March 5 is about young people upping the ante, and building a powerful
student anti-war movement that can help stop this war and the horrors it
will bring. Already, mass, organised opposition to the war is having an
impact.
Howard does not even have the support of the Australian parliament.
He was too scared to put the troop “pre-deployment” to a vote, because
the government would have lost the vote.
Condemning the decision to send the troops is not enough, though. We
must demand that troops be brought home — not just those who don't trust
the government's anthrax vaccine, but all the sailors, soldiers, pilots
and their support crews. No Australians should be sent to participate in
this slaughter.
This is a demand that we can win. Already, the Labor Party is under
intense pressure. Despite Crean's insistence that the ALP will support
a UN-approved war, many ALP members and supporters don't want any war on
Iraq. Several branches have passed motions indicating this, some supporting
anti-war rallies. More than a dozen federal MPs remain opposed to any war
on Iraq. At least one, Tasmanian Harry Quick, has declared he will defy
Crean and cross the floor in any parliamentary vote, even at the price
of expulsion from the ALP.
Quick, along with fellow Labor backbencher Carmen Lawrence, is endorsing
the student strike. Other endorsees include Democrats Senator Natasha Stott
Despoja and Greens Senator Kerry Nettle.
The ALP is also under pressure from the strong stand that many unions
have taken opposing the war. Unions WA has decided to encourage its affiliated
unions to take action on the day that the war begins. In Melbourne, and
Sydney, unions have been disseminating literature opposing the war.
Four branches of the National Tertiary Education and Industry Union
— at Griffith University, La Trobe University, Melbourne University, and
Southern Cross University — are supporting the March 5 strike.
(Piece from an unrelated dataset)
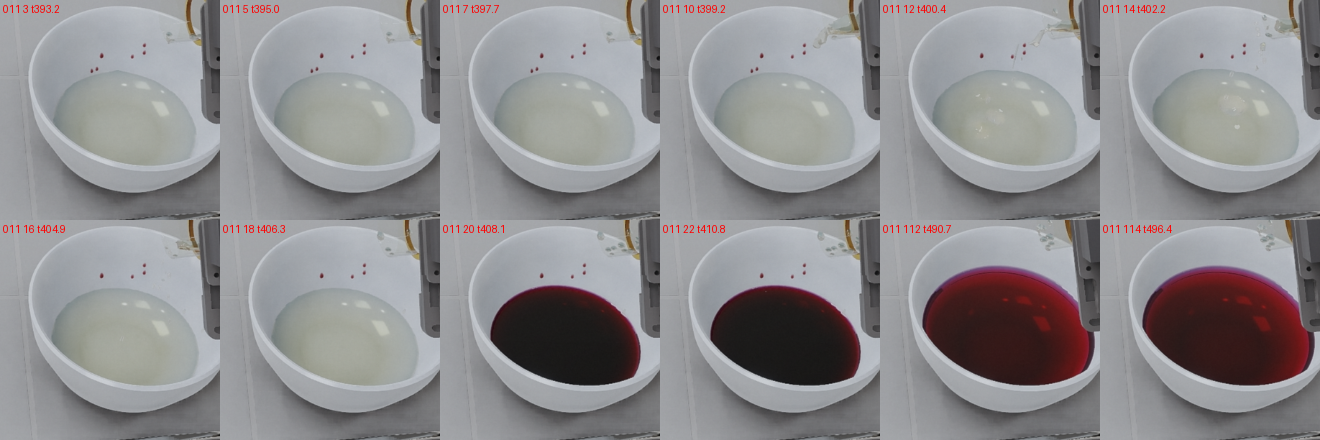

Twenty high school and university students met after the February 9
Wollongong anti-war demonstration to plan for March 5 and form the Books
Not Bombs collective. BNB student activists have been driving around to
high schools in a 3-metre-high trailer covered in posters and anti-war
slogans and graffiti giving the details of the strike.
High school students have been swarming the trailer for leaflets. There
are three high school groups organising for the March 5 action.
BNB is building for a rally on March 5 which will be held at the city's
university. The Wollongong University Students Representative Council is
paying for buses to bring striking high school students to the rally.
In Sydney, three high school groups have been set up to build the March
5 strike. At Riverview High School there have been two meetings of each
attended by more than 25 students, at Leichhardt High School 30 students
came to a March 5 planning meeting, and at Bradfield College, four students
have formed a peace group.
“The current political climate has meant that students and
teachers feel more compelled, and more confident to campaign on their
schools”, commented Bradfield College anti-war activist Lauren Carroll
Harris. “I don't think it's ever been easier to motivate students to get
active. But still — there's such a massive gap between the level of anti-war
sentiment among youth and the actual level of organisation. March 5 presents
us with the biggest opportunity to activate this sentiment, and the best
focus for high school activist groups.”
The anti-war collectives and post-rally meetings have in large part
been made up of young people completely new to political activity. Much
of the organising for March 5 is being done by activists with no previous
experience of such things.
“The March 5 protests could help to build up a national network of student
anti-war activists”, explained Simon Butler from the Students Against War
group at Sydney University. “Students have been helping to organise emergency
protests to be held if war breaks out, and that is important. March 5 is
also important, however, because it gives us time to get students across
the country organising together, especially those students that are new
to activism. We hope this leads to a national organisation of some kind,
and a regeneration of student activism.”
[Kylie Moon is the national coordinator of the socialist youth organisation
Resistance.]
From Green Left Weekly, February 19, 2003.